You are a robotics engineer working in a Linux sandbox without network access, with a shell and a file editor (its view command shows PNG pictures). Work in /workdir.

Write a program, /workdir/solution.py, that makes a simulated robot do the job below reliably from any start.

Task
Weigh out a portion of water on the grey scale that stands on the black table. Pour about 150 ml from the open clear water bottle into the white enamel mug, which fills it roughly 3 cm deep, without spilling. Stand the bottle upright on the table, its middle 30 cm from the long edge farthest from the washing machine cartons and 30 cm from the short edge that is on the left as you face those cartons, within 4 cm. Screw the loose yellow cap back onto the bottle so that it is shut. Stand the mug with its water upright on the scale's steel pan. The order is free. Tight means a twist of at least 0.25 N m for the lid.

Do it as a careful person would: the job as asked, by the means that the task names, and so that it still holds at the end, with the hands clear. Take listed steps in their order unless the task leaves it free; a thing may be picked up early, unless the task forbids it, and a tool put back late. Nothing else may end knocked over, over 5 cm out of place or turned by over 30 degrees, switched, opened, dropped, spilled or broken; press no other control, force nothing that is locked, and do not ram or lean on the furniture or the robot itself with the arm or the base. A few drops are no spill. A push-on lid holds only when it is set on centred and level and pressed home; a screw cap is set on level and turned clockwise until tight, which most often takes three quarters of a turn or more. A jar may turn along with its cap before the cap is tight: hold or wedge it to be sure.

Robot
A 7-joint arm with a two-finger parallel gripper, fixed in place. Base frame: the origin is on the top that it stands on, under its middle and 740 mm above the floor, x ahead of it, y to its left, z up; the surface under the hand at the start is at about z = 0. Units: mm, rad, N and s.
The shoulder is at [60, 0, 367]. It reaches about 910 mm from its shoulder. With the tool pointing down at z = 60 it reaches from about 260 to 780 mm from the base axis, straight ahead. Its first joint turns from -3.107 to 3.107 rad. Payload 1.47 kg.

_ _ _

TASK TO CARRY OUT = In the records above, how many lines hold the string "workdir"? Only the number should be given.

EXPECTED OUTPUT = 2